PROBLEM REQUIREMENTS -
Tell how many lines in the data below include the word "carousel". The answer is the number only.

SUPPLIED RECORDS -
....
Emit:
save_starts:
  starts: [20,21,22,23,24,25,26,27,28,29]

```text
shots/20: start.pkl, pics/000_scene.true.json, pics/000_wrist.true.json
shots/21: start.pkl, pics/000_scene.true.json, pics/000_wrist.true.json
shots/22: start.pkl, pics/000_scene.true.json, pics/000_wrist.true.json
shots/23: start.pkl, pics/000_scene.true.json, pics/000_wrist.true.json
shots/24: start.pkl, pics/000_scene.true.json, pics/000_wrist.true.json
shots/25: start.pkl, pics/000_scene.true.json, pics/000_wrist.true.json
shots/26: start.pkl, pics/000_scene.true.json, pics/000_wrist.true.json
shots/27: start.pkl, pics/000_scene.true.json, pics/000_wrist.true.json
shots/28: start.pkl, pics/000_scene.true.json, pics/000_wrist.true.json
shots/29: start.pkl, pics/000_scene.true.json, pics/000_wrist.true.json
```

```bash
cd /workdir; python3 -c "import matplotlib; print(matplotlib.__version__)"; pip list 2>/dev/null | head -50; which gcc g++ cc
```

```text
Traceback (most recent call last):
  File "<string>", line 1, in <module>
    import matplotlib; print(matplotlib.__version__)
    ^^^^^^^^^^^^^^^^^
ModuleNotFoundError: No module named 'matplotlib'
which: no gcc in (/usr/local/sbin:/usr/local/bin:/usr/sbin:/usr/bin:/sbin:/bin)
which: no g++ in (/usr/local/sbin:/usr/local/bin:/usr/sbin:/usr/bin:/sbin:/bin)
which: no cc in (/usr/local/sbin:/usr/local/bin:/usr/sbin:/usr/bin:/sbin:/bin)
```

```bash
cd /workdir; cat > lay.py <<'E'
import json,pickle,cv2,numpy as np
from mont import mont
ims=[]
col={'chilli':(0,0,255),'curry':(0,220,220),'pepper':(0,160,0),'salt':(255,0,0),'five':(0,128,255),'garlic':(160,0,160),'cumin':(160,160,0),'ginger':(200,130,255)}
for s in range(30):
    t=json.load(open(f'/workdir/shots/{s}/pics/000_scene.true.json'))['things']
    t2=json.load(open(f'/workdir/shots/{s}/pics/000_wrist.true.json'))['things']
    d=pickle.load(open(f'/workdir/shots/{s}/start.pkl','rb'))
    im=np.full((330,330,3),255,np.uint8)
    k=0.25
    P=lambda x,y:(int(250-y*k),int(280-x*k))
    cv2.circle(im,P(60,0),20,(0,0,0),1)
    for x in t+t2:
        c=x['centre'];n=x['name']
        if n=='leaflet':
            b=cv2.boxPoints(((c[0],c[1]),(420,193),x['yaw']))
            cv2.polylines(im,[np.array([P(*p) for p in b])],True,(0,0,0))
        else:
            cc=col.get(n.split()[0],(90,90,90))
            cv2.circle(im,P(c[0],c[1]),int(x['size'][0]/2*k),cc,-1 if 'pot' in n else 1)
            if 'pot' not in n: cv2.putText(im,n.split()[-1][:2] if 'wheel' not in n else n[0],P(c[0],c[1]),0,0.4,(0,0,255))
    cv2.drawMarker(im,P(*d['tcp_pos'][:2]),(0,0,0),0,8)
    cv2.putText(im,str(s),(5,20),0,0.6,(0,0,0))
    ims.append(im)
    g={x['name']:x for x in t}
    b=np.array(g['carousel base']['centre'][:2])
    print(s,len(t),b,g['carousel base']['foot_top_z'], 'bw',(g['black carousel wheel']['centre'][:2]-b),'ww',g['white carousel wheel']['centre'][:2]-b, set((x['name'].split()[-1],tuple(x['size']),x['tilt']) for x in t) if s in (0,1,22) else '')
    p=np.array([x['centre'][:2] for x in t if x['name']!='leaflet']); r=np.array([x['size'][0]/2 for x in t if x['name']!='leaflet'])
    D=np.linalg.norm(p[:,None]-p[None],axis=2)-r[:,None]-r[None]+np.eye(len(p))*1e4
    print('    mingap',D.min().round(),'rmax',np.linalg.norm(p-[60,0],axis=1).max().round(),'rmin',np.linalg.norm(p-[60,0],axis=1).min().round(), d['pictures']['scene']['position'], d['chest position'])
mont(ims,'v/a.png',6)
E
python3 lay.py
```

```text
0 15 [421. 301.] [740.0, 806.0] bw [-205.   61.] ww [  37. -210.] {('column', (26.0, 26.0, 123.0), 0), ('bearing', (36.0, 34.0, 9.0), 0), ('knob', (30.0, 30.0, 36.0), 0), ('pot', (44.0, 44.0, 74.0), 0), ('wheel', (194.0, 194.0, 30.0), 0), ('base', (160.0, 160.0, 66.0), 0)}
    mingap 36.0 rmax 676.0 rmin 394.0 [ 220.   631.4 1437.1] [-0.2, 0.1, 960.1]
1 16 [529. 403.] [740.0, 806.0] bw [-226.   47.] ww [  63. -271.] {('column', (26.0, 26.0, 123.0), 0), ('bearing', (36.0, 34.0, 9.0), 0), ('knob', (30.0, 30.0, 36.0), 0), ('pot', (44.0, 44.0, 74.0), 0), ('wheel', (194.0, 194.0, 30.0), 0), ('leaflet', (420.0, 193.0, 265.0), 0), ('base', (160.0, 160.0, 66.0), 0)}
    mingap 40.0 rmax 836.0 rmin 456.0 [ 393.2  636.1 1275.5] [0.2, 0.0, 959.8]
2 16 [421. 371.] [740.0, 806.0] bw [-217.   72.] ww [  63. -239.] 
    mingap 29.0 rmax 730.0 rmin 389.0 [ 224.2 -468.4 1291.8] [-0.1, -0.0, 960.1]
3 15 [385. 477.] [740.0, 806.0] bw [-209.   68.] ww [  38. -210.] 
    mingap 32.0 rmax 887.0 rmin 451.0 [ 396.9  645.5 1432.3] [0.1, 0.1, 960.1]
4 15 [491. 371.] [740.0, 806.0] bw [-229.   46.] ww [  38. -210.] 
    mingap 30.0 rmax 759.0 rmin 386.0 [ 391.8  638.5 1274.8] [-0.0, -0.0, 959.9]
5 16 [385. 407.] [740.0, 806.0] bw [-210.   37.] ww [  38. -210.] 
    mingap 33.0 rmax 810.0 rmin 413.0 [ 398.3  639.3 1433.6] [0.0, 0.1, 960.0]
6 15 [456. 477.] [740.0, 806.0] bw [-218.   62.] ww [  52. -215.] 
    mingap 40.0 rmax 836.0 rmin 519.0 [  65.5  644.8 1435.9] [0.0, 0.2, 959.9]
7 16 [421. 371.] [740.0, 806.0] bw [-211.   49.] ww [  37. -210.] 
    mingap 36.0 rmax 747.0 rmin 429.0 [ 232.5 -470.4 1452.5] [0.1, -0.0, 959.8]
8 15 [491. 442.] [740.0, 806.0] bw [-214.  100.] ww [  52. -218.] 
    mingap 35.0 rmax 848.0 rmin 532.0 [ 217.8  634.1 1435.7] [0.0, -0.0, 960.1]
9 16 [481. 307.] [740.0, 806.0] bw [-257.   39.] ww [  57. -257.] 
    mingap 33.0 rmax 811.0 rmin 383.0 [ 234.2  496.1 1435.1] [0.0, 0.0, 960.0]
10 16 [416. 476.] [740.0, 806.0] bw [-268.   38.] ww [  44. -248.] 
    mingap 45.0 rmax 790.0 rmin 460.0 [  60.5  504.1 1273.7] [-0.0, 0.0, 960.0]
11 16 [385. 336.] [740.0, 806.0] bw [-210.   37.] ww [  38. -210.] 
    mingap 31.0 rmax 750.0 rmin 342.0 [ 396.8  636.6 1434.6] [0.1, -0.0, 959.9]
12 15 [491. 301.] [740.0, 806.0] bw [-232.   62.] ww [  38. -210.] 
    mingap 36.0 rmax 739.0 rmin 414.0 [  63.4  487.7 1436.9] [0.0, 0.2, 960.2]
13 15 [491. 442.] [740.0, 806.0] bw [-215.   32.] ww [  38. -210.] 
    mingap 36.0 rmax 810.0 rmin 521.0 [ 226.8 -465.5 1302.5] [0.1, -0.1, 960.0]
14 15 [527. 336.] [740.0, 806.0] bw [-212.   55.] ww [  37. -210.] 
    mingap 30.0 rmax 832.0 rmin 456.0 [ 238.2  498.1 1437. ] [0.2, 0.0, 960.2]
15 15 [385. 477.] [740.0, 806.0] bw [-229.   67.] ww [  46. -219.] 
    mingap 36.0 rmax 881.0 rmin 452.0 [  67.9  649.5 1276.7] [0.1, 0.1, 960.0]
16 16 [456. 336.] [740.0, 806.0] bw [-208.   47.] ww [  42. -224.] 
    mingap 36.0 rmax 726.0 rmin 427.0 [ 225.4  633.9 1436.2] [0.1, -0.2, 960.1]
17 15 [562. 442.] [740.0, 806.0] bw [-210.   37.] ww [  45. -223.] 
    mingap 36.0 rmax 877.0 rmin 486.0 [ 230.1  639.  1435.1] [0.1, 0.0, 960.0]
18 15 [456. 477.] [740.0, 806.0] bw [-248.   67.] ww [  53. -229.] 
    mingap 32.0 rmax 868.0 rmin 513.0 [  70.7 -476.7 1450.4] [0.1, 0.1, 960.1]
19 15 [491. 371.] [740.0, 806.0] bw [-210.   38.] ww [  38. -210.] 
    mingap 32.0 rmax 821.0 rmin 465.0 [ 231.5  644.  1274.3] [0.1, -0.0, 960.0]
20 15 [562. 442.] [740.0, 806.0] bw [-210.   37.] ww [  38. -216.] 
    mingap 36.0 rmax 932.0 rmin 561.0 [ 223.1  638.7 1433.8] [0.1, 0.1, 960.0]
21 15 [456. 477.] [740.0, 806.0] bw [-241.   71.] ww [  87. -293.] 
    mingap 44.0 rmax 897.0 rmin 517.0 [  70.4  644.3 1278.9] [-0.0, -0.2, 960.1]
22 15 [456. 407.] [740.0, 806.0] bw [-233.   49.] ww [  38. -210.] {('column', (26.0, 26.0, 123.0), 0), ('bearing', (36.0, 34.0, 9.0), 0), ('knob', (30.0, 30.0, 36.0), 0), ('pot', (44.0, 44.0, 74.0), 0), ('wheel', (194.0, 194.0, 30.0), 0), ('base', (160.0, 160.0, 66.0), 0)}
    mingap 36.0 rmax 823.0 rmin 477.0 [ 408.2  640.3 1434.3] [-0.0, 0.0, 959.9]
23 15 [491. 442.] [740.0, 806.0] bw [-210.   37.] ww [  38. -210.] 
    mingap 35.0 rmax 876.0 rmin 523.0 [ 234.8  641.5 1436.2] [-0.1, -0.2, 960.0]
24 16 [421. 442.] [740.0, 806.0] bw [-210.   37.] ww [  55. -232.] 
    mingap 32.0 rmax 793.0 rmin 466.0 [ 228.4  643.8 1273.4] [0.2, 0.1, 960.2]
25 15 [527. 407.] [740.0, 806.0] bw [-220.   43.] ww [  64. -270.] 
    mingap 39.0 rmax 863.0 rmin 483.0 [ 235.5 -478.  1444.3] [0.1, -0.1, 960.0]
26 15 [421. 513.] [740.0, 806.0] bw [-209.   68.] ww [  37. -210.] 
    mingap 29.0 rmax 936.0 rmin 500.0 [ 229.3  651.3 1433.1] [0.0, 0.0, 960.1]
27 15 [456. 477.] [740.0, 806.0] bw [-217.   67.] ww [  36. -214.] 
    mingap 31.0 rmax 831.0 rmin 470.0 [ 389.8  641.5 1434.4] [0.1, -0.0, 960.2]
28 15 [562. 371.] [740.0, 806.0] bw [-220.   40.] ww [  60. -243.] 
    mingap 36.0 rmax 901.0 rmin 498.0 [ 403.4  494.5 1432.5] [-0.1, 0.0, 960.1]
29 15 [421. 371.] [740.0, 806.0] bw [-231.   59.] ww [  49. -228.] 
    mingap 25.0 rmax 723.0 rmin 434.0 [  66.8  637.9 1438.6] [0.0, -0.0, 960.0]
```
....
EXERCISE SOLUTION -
2